The plasma burn on my shoulder had healed to a patch of slightly paler scales.

They’d darken eventually. Probably. The vibro-blade wound was just a thin line across my ribs.

Just a week ago, both injuries had been killing me by degrees.

Now they were just scars. Add them to the collection.

The important thing: no pain.

I rolled my shoulders. Flexed my claws. Took a deep breath without anything tearing. Pain scale: zero. First time in eight years I could honestly say that.

The bond hummed between Maris and me, clean and warm.

No static. No agony. No war between conditioning and nature.

Just the steady awareness of her somewhere on the ship.

The observation deck, if I was reading the bond right.

She’d been spending time there, watching stars and avoiding Deyric’s attempts to get her to decrypt things faster.

I found her exactly where I’d expected, standing at the massive curved viewport.

She’d claimed a corner of the observation deck as hers—a chair, a small table, a half-empty bottle of something that probably wasn’t water.

She was staring at the stars, but I could tell she wasn’t really seeing them.

That thousand-yard stare that meant she was running calculations in her head.

“Inventory or tactical assessment?” I asked.

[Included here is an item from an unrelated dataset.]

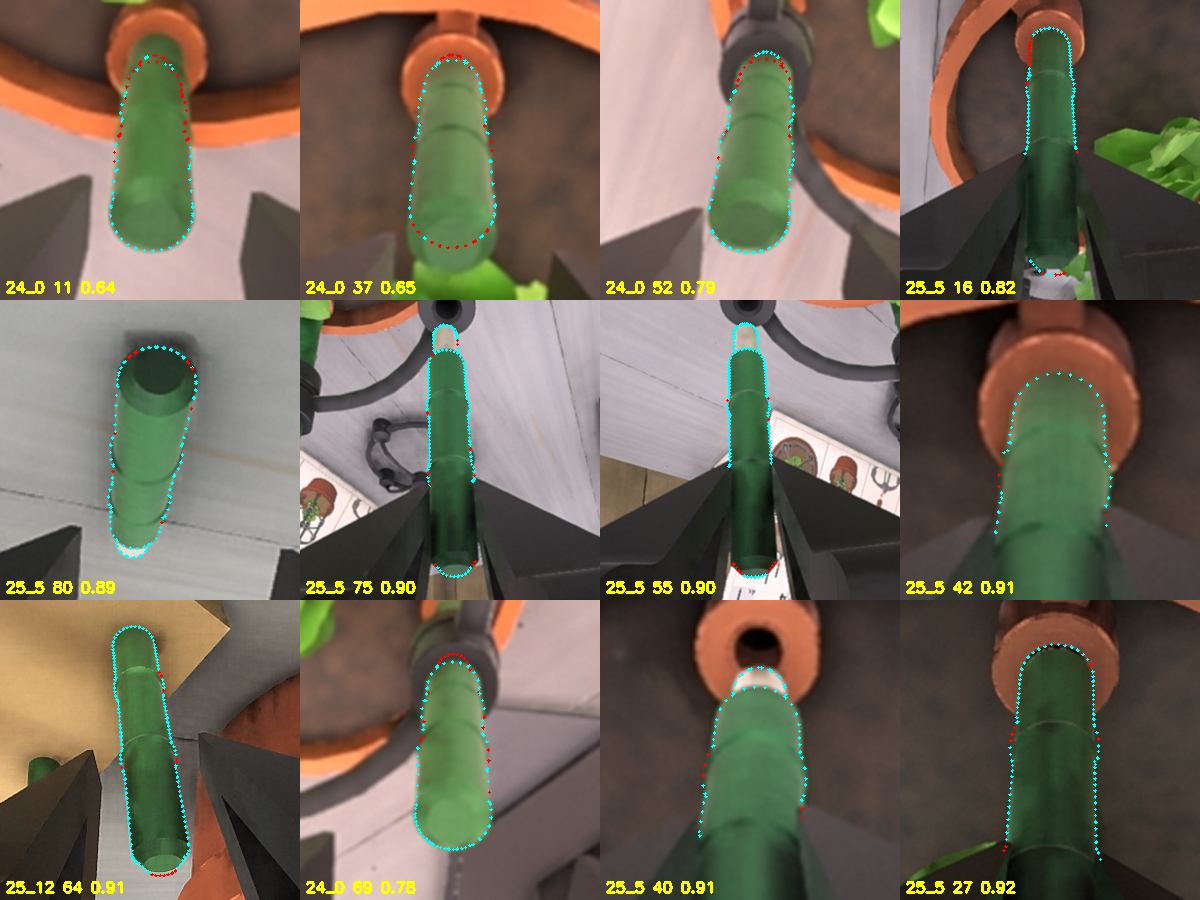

She didn’t turn. “Both. This ship has fourteen escape pods, six emergency suits, and three separate backup life support systems. Also, Zevik owes me forty credits from cards last night.”

“You played cards with Zevik?”

“I was bored.” She finally looked at me, and her expression shifted. “You’re vertical.”

“Solren ran out of threats.”

“Doubt that.” She moved toward me, stopping just out of reach. Studying me. “You look...”

“Devastatingly attractive?”

“I was going to say ‘less like death warmed over,’ but sure.” Her hand lifted, hesitated. “Can I—?”

“Maris.” I caught her hand, placed it against my chest. Right over the scales that used to lock and scream. They stayed perfectly emerald under her touch. “No more pain.”

She pressed harder, like she was testing. The bond sang between us, nothing but warmth and want and her particular brand of exhausted affection.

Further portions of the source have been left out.